Although snapdragons are durable species that can take a beating, like all plants, snapdragons require water to survive. Extended periods of drought can cause parts of the plant to die and cause otherwise brilliant blooms to fade and eventually wilt. Lack of water can also occur in areas where the soil is too densely packed to allow for the passage of water. Remedy a dehydrated snapdragon by aerating the soil with an aerator, or by perforating the soil with a pencil to about 2 to 3 inches under the surface. This action will help loosen tightly packed soil and allow the root system access to fresh water.
The primary reason for wilting in flowering plants such as snapdragons is malnutrition. Soil is the source of most of a plant's nutrients including nitrogen, phosphorus, calcium, magnesium, potassium and a host of other elements and minerals. Unfortunately, hungry plants sometimes exhaust the supply of these nutrients in the soil surrounding them. If the snapdragon begins to wilt, try an infusion of nutrients from a liquid fertiliser. Liquid fertilisers are more easily assimilated by plants since nutrients are already in liquid form and do not require slow processes such as water erosion to be absorbed by the snapdragon.
The catalyst of photosynthesis is sunlight. This integral part of daily life for the snapdragon triggers photosynthesis as well as transpiration, the process of water exchange that a plant uses for pulling hydration and nutrition from the earth. Snapdragons tolerate and can even benefit from partial shade, but require at least four to six hours per day to remain healthy. If a snapdragon sits in the shade too long, it will wilt and eventually die. Unfortunately, transplanting the snapdragon to a sunnier area may be the only solution to this particular problem.

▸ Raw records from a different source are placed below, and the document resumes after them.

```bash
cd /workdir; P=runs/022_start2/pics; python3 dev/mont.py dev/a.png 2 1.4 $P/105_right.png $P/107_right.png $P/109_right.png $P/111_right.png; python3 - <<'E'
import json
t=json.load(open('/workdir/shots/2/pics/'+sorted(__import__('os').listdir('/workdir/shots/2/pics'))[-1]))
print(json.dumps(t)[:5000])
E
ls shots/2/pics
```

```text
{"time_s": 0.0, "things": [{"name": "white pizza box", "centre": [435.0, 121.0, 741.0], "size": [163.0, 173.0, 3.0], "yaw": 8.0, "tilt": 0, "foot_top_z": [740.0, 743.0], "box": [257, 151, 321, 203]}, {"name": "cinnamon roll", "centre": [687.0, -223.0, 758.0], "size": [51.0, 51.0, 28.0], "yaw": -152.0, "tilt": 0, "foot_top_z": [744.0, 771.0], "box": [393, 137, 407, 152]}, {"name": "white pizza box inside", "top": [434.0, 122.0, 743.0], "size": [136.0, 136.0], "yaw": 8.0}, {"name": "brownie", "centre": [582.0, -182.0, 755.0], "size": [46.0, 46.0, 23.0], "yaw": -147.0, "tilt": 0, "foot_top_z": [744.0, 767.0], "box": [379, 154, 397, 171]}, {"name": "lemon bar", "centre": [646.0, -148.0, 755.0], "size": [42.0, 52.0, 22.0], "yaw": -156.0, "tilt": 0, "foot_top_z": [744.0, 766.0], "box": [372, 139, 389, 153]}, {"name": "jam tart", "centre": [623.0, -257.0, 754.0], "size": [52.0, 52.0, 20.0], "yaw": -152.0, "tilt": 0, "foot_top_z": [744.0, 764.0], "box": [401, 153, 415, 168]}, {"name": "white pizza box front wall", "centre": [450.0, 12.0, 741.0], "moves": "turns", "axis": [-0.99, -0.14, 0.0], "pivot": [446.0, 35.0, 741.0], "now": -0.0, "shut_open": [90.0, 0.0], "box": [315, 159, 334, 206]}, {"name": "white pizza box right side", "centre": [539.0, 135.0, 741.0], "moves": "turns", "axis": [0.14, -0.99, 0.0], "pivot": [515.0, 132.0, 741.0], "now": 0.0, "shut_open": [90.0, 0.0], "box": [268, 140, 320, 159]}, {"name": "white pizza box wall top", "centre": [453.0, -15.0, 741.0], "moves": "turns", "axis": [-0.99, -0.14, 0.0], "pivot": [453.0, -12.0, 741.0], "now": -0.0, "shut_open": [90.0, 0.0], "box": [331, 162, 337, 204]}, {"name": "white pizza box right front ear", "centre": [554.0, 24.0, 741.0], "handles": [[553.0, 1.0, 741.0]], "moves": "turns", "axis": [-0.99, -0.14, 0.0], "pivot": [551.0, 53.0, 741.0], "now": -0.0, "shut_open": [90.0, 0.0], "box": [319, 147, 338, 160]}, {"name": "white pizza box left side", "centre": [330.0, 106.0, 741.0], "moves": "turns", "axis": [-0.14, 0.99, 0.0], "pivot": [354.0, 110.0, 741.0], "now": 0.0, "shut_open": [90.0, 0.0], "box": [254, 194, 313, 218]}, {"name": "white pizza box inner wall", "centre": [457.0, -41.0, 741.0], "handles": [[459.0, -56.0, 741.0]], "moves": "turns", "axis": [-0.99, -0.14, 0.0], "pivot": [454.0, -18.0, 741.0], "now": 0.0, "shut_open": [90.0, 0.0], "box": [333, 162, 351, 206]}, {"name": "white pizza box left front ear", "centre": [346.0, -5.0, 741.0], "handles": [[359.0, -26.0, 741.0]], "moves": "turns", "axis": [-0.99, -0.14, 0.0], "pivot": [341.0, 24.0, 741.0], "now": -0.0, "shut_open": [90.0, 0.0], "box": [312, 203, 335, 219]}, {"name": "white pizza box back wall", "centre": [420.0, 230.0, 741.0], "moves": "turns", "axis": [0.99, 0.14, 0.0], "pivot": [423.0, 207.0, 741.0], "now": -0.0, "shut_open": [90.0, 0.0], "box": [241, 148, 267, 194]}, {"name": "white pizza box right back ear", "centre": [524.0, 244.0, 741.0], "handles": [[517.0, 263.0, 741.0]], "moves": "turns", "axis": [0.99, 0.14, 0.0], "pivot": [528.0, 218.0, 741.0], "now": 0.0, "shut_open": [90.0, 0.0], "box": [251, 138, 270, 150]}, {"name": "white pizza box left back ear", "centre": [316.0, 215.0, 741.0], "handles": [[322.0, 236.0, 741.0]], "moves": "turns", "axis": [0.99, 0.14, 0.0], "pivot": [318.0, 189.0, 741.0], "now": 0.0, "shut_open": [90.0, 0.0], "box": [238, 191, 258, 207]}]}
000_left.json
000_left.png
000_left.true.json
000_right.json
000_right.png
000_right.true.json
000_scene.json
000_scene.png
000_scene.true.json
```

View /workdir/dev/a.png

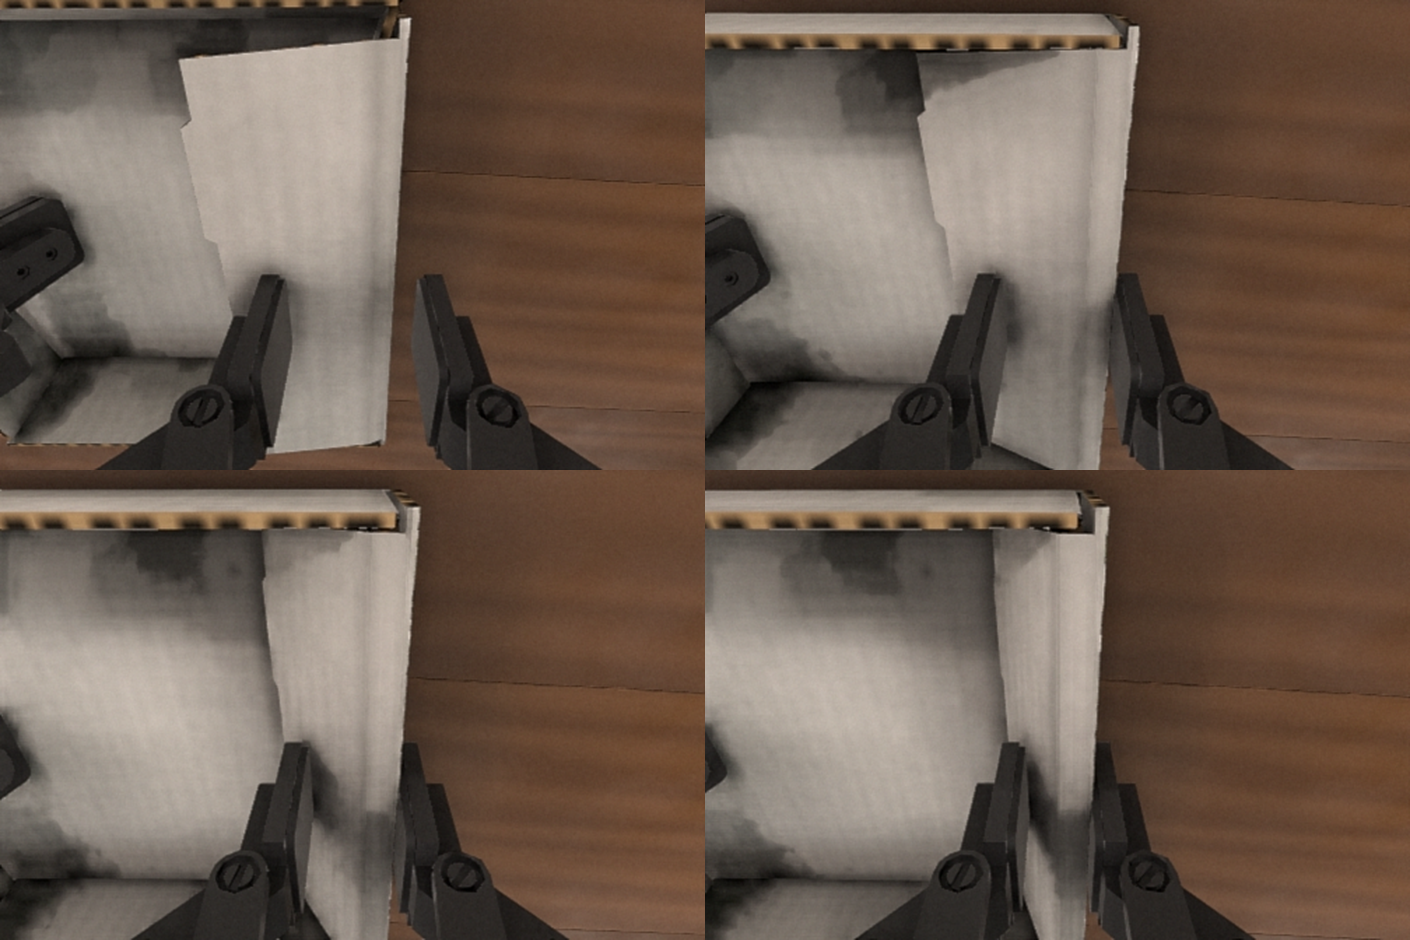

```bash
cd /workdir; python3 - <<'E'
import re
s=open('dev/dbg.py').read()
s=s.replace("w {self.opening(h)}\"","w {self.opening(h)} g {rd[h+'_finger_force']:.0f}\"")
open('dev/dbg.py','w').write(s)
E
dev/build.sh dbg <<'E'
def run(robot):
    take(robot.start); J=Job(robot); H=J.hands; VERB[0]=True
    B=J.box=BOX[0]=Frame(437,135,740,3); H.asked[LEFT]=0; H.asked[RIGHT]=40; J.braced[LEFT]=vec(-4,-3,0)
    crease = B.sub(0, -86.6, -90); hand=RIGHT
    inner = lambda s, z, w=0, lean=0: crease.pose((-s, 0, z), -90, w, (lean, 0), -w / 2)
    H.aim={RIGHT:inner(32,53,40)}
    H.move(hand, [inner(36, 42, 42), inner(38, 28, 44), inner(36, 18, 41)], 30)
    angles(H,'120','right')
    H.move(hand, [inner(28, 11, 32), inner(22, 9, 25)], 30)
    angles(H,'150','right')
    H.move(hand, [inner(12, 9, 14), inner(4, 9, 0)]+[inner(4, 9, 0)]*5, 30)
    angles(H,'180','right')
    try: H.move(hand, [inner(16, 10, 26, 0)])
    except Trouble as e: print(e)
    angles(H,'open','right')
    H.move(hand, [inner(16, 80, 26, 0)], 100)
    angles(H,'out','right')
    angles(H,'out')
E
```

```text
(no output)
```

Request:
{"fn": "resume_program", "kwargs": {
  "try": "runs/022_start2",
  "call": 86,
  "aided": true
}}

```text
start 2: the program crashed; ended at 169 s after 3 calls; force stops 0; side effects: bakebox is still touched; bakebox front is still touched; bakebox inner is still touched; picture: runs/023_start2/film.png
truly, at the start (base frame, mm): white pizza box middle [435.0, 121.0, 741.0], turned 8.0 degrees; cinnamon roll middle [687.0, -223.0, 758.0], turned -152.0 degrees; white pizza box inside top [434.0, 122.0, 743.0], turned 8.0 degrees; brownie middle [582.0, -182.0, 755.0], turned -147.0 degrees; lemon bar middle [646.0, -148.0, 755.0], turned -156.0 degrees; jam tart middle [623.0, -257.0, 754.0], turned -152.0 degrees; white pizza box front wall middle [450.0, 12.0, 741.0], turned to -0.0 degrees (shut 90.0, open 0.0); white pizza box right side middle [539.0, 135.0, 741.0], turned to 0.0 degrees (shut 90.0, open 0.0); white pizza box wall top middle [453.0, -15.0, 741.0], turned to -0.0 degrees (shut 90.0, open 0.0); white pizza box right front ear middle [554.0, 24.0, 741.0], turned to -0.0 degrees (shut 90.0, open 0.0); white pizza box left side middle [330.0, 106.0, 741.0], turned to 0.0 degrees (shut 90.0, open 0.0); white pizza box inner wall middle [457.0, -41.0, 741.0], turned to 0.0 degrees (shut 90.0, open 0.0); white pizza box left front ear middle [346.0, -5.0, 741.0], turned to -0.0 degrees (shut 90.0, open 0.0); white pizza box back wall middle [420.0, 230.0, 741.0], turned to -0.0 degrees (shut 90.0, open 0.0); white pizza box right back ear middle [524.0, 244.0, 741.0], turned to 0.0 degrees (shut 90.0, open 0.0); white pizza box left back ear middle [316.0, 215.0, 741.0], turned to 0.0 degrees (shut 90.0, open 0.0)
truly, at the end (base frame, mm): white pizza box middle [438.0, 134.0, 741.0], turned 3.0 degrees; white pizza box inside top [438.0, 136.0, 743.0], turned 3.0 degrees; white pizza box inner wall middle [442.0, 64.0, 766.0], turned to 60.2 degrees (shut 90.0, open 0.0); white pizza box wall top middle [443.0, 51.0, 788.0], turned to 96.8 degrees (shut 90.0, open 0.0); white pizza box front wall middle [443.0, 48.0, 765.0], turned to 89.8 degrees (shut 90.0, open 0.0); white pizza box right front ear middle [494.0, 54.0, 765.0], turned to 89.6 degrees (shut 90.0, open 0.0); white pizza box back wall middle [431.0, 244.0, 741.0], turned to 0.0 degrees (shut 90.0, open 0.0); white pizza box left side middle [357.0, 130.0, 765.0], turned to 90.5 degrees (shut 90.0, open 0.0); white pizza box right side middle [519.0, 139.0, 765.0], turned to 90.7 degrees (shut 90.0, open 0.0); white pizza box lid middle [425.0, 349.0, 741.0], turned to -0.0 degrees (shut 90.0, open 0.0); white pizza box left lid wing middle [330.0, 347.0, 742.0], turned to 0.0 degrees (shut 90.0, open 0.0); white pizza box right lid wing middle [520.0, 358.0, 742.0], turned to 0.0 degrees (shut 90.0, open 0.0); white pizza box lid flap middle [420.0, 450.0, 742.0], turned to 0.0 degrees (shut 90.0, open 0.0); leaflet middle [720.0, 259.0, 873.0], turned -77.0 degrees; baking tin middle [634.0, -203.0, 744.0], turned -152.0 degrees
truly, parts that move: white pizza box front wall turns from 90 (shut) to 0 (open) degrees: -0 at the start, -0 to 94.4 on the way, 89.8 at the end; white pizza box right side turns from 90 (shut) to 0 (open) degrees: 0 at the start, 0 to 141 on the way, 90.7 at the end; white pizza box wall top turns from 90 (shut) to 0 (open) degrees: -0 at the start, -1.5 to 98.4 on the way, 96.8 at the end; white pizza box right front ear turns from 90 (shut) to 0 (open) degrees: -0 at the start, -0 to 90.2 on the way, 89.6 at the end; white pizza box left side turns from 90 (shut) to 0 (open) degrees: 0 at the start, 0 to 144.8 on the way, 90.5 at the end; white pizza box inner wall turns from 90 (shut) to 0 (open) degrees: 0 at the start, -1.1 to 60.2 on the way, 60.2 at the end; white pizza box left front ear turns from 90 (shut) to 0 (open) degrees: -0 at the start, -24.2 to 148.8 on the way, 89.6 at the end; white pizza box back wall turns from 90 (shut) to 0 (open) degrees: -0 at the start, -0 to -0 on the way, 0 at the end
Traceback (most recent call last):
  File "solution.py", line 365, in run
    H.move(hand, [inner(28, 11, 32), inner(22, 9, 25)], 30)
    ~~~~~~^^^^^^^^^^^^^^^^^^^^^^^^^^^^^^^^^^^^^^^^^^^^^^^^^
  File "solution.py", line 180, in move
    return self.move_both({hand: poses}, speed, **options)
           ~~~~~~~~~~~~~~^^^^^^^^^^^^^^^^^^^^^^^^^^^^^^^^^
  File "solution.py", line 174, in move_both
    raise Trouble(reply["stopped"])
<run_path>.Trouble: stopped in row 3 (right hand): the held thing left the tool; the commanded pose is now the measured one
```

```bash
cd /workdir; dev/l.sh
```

Fungus such as Pythium or powdery mildew as well as tomato spotted wilt virus are common pests for the snapdragon. These illnesses leech the snapdragon's resources and nutrition at the same time, causing its leaves to wilt from a combination of malnutrition and exhaustion. If mildew or fungus should appear, dry them out by watering only the soil beneath the plant and leaving the foliage dry. Prune already dead areas from the snapdragon to help keep it strong and administer a liquid fertiliser to help boost nutrient levels.